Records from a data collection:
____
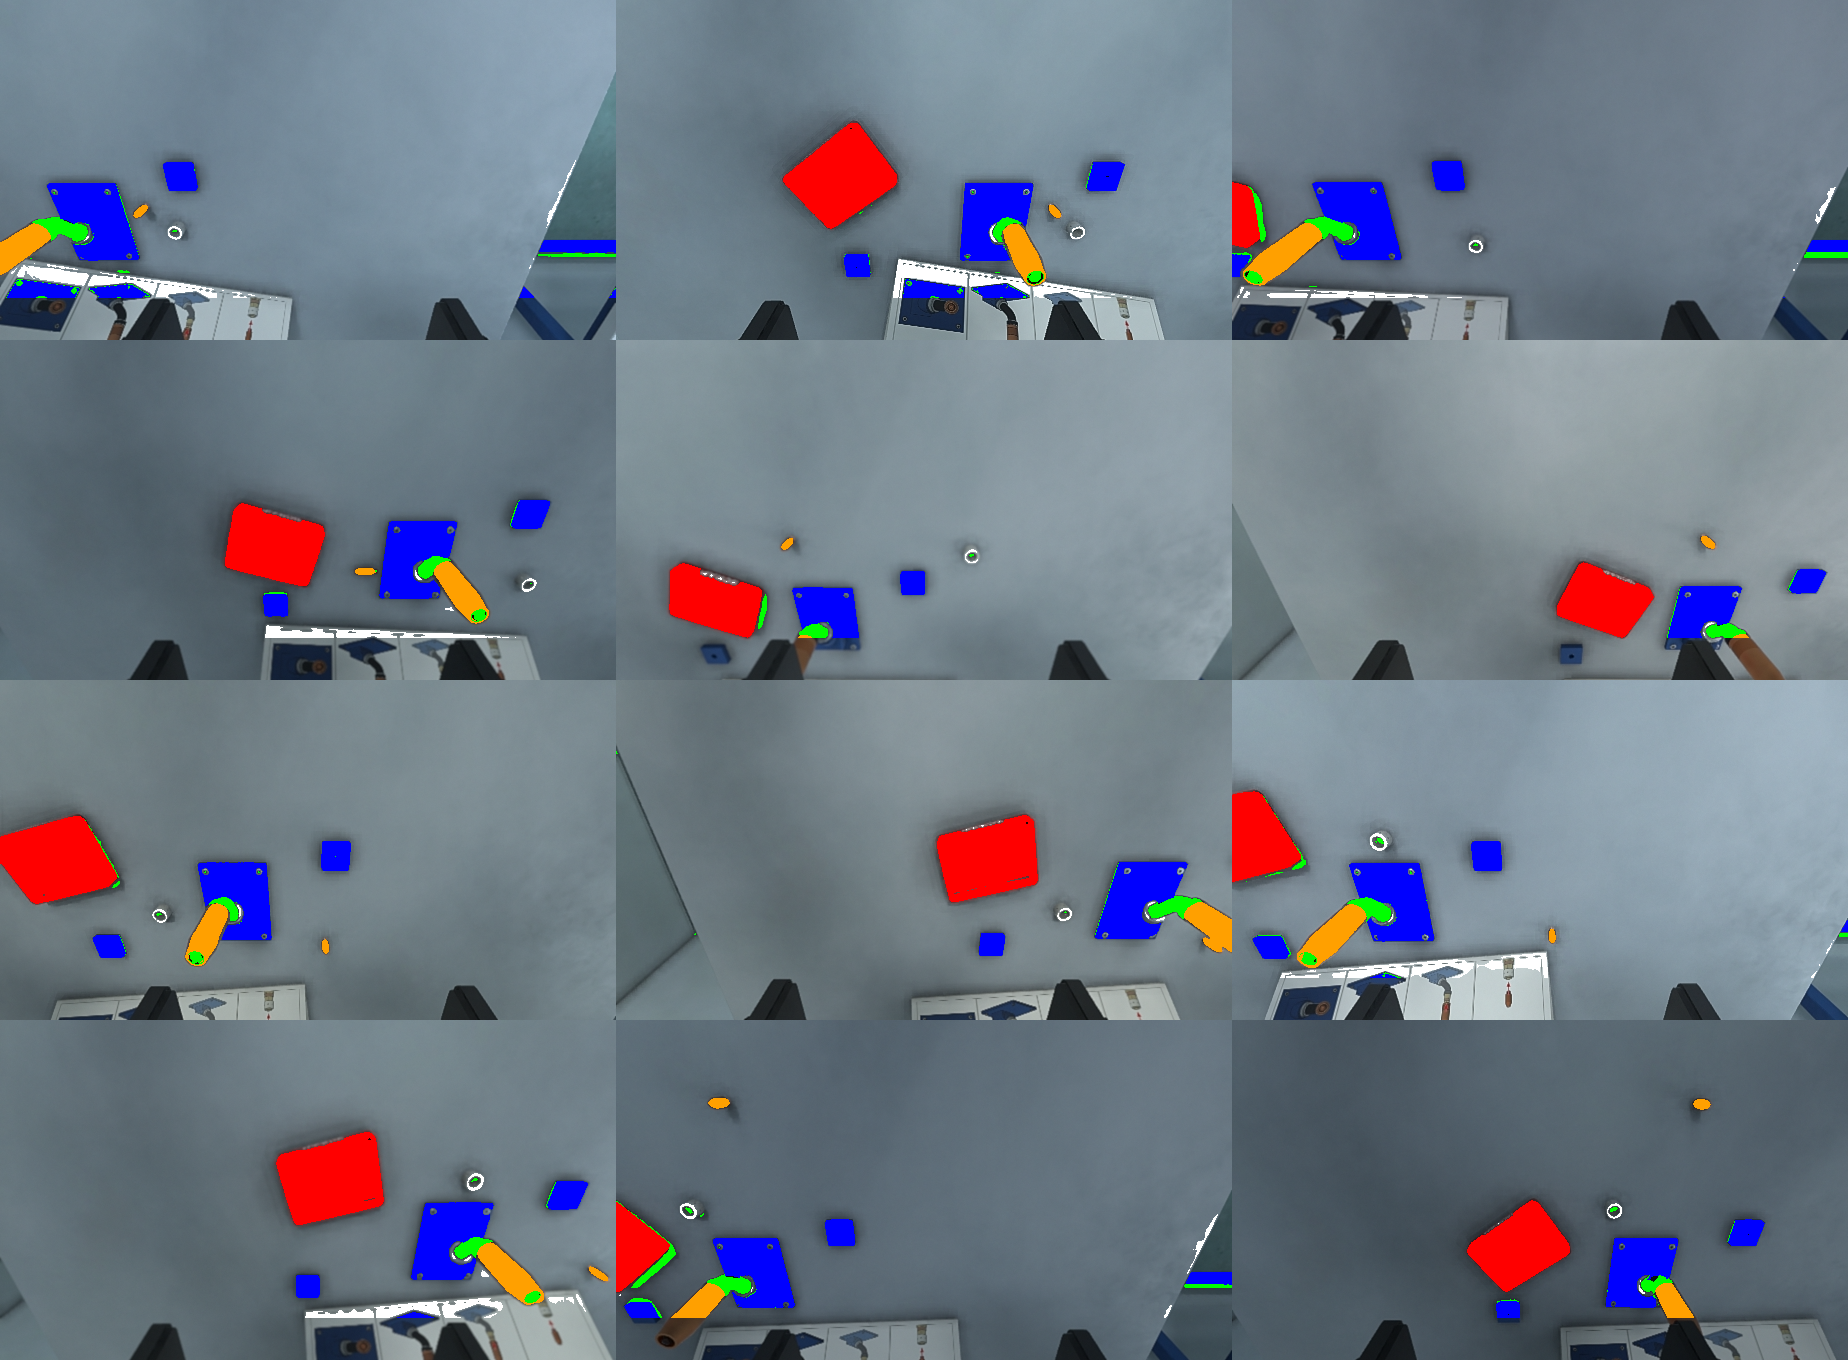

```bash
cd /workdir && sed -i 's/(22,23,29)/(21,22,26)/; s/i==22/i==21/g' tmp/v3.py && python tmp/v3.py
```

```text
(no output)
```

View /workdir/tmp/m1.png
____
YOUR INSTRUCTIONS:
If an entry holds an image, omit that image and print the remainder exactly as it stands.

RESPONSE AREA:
```bash
cd /workdir && sed -i 's/(22,23,29)/(21,22,26)/; s/i==22/i==21/g' tmp/v3.py && python tmp/v3.py
```

```text
(no output)
```

View /workdir/tmp/m1.png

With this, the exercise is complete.